When an apolitical process gets politicized.

high-resolution photo of post, road, street, spring, green, letter, color, communication, blue, box, mailbox, mail, art, mailboxes, message, postal, letters, postbox, shape, contact, letterbox, postage, mailing, correspondence, urban area, e mail
Image CC0 Public Domain

Slate’s Aaron Mack informs us that “We’ll Be Stuck With Trump’s Postmaster General for a While.” The heart of the piece:

While [Louis] DeJoy was a longtime GOP donor, the role of postmaster general usually doesn’t have a partisan tint: Most people who serve in the role are longtime postal employees. Biden won’t have the power to usher in a replacement. Only the Postal Service Board of Governors, which oversees USPS, can hire and fire the postmaster general. The president, instead, nominates people to the Board of Governors, and the Senate confirms them. The six governors currently sitting on the board were all nominated by Trump; a Senate standoff in 2015 and 2016 made it such that the board was vacant when President Barack Obama left office. The earliest that any of Trump’s Republican picks will leave is in October 2022, when two of their terms will end. If Democrats do manage to eke out a Senate majority, they could theoretically rush through three of Biden’s nominees, since the board can have up to nine members. However, industry experts and congressional aides told ABC that they wouldn’t expect Biden to prioritize spending his political capital on the Board of Governors.

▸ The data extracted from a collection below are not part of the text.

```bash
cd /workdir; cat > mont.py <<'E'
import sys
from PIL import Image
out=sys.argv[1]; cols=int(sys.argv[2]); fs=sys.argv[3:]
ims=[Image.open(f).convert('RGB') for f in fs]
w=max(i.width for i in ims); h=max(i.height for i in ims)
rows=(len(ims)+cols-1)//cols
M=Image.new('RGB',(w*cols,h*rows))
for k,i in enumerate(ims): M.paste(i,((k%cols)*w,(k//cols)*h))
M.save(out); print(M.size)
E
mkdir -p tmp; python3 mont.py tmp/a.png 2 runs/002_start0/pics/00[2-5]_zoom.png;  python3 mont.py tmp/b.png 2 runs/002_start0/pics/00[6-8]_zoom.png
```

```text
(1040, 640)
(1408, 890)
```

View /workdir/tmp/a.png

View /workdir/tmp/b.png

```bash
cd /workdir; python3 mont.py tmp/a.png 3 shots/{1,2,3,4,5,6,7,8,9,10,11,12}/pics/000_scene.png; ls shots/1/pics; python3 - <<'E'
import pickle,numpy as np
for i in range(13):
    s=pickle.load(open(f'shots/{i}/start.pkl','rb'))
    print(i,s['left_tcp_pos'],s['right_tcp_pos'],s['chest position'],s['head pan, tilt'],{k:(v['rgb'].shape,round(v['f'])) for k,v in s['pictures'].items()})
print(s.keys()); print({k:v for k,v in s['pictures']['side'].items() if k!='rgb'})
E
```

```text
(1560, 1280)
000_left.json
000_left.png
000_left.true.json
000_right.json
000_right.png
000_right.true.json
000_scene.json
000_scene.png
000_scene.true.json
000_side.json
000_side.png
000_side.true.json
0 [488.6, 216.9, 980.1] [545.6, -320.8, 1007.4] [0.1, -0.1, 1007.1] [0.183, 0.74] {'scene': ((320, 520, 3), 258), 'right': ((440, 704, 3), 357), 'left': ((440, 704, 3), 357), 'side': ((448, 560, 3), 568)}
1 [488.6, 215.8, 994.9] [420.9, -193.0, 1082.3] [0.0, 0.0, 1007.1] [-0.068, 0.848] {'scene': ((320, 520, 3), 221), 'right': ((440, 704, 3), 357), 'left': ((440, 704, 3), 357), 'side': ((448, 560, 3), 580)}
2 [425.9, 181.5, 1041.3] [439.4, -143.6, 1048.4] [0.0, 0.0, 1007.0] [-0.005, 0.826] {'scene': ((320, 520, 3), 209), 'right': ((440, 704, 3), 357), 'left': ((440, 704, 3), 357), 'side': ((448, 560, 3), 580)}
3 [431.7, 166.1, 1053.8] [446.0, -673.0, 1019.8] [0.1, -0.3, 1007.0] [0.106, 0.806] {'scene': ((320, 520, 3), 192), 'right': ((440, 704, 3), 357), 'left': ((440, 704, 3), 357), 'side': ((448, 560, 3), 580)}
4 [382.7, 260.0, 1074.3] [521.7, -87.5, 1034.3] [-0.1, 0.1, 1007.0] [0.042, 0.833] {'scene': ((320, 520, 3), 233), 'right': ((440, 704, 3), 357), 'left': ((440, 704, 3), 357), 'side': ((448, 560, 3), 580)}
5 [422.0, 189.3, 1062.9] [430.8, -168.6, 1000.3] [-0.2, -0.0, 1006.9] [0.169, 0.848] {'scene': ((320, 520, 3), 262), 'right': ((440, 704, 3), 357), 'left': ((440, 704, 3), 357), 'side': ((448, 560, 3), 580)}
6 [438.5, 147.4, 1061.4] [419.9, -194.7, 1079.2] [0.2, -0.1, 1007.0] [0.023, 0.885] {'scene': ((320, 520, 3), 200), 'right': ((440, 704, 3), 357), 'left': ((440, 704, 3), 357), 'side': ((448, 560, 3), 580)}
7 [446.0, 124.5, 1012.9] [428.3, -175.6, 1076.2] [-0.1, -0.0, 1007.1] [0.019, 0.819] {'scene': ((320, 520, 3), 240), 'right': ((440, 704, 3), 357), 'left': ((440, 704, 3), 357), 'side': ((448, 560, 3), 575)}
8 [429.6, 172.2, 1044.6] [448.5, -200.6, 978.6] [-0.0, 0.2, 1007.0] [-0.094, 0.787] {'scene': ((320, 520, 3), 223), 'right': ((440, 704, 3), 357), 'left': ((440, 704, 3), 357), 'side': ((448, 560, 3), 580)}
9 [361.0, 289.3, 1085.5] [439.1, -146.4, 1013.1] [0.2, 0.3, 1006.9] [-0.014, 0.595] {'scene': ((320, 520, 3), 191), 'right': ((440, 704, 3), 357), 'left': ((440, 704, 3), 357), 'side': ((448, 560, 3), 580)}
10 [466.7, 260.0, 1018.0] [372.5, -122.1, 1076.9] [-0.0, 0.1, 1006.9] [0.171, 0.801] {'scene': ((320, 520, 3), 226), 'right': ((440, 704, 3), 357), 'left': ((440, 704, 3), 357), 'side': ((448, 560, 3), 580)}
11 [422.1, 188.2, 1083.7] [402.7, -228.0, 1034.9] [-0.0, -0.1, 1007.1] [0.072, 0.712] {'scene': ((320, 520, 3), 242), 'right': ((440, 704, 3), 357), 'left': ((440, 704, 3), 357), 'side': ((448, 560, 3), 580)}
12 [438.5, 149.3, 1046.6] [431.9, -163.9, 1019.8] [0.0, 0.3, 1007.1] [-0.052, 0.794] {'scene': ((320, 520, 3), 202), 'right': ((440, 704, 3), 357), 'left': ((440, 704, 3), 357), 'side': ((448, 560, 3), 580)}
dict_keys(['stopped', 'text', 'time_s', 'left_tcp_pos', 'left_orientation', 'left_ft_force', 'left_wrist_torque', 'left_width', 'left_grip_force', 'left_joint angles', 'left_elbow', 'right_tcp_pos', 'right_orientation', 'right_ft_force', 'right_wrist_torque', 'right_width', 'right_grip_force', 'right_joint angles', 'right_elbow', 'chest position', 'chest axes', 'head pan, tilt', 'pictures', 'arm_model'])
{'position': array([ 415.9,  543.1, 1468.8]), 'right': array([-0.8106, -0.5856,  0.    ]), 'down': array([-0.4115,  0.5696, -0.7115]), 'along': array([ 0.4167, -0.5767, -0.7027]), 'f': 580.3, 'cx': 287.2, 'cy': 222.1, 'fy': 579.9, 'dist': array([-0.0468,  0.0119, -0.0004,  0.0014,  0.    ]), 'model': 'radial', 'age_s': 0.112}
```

Furthermore, when Biden assumes office, there might not be a whole lot he can do to influence DeJoy and the direction of USPS. “The system is somewhat designed for this. The Postal Service is supposed to be immune from political pressures, or at least daily political pressures,” said Paul Steidler, a senior fellow at the Lexington Institute. 

There are some caveats later in the piece that point to reasons to expect DeJoy to be reined in, so we shouldn’t fret overmuch about a rein of terror from a revengeful Trumpist. Still, it’s a bizarre situation.

My initial assessment was that this was yet another example of a combination of a willful violation of longstanding norms by Senate Republicans combined with an archaic electoral system that allows a Donald Trump to get elected President despite garnering 3 million fewer votes subverted a system that was designed to be apolitical. Certainly, the net result was that the most antiseptic agency in the US Government was turned into a political weapon during the most recent election, likely resulting in tens of thousands of votes arriving at polling centers too late to be counted.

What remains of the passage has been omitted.